FLORHAM PARK, N.J. -- Dylan Donahue is trying to rebuild his life and his football career, one day at a time. It isn't easy.
He is facing drunken driving charges in two states -- Montana and New Jersey -- and he's less than two months removed from a 31-day stint in an alcohol-rehab facility in Jacksonville, Florida. He's thankful to still have a job with the New York Jets, because, after the second arrest, he feared termination. He's grateful to head coach Todd Bowles, who played with his father, former linebacker Mitch Donahue, with the San Francisco 49ers in 1991.
"I've known about him previously and his character, and I just think he's a player's coach," Dylan Donahue told ESPN. "He understands what it's like for people who make mistakes and giving them second chances."
It's a second chance for a well-traveled, former Division II player who once appeared to have no chance at a career in the NFL. That changed last year, when he was drafted in the fifth round out of West Georgia. It was the fulfillment of a lifelong dream, but his life started to unravel almost immediately.
Ten days after the 2017 draft, Donahue was charged with DUI after driving into a parked, unoccupied pickup truck and flipping his SUV in his hometown of Billings, Montana. A source said the Jets weren't aware of the arrest until this March, when it was first reported by ESPN. Donahue's next court date is June 26.
Three weeks before the Billings arrest came to light -- Feb. 26, to be exact -- he allegedly made a wrong-way entrance into the Lincoln Tunnel and crashed head-on into a small passenger bus on the New Jersey side of the tunnel. He was arrested and charged with drunken driving, then voluntarily checked into rehab. Donahue suffered no significant injuries in either crash, but four of the 15 bus passengers were transported to a hospital with minor injuries.
"I don't necessarily feel lucky. I don't believe in luck," Donahue said. "I feel like God was watching out for me."

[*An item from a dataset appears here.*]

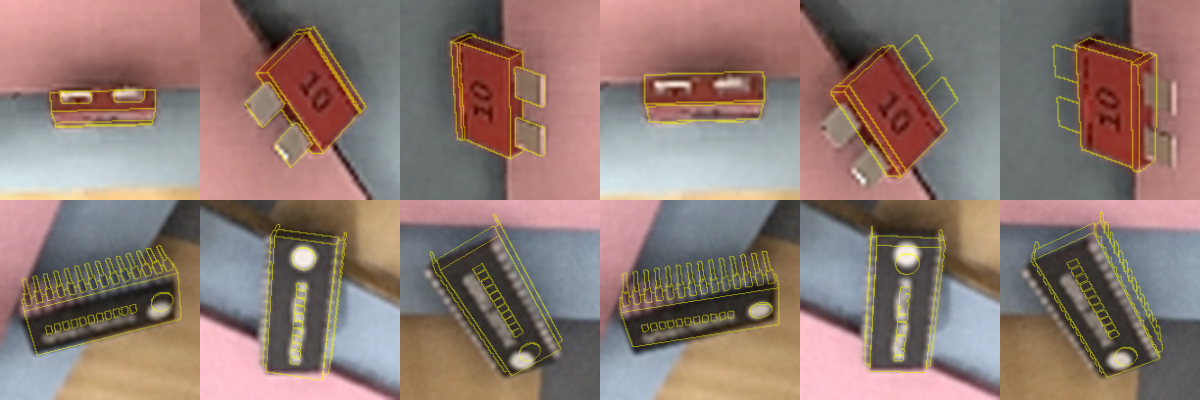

He said the Lincoln Tunnel incident was a "wake-up call," and he described his time in rehab as "very awakening and life-changing." Rehab was hard, he said. As an inpatient, it was 24/7 therapy for an entire month.
"Every day, I thought about where I was at with my relationship with God," he said. "It was an opportunity to get close with him and to figure out who I really am, getting closer with myself, as well.
"When I made it to the league, I was focusing everything on football, football, football and not focusing on myself and the Lord. I was able to step back, take a deep breath and figure out how to carry on."
Asked if he has remained sober, Donahue said, "Yes, sir." He declined to characterize the severity of his drinking problem -- and he refused to discuss his arrests -- but said he likes this version of himself.
"My mind feels a lot clearer," he said. "I'm able to remember things a lot better and just think a lot clearer."
Donahue, a backup linebacker and special-teams player, faces many challenges ahead. The Jets' offseason program ends June 14, and players will scatter for a six-week hiatus before training camp. It's known as the silly season, when players are on their own and coaches fear the middle-of-the-night call that brings bad news.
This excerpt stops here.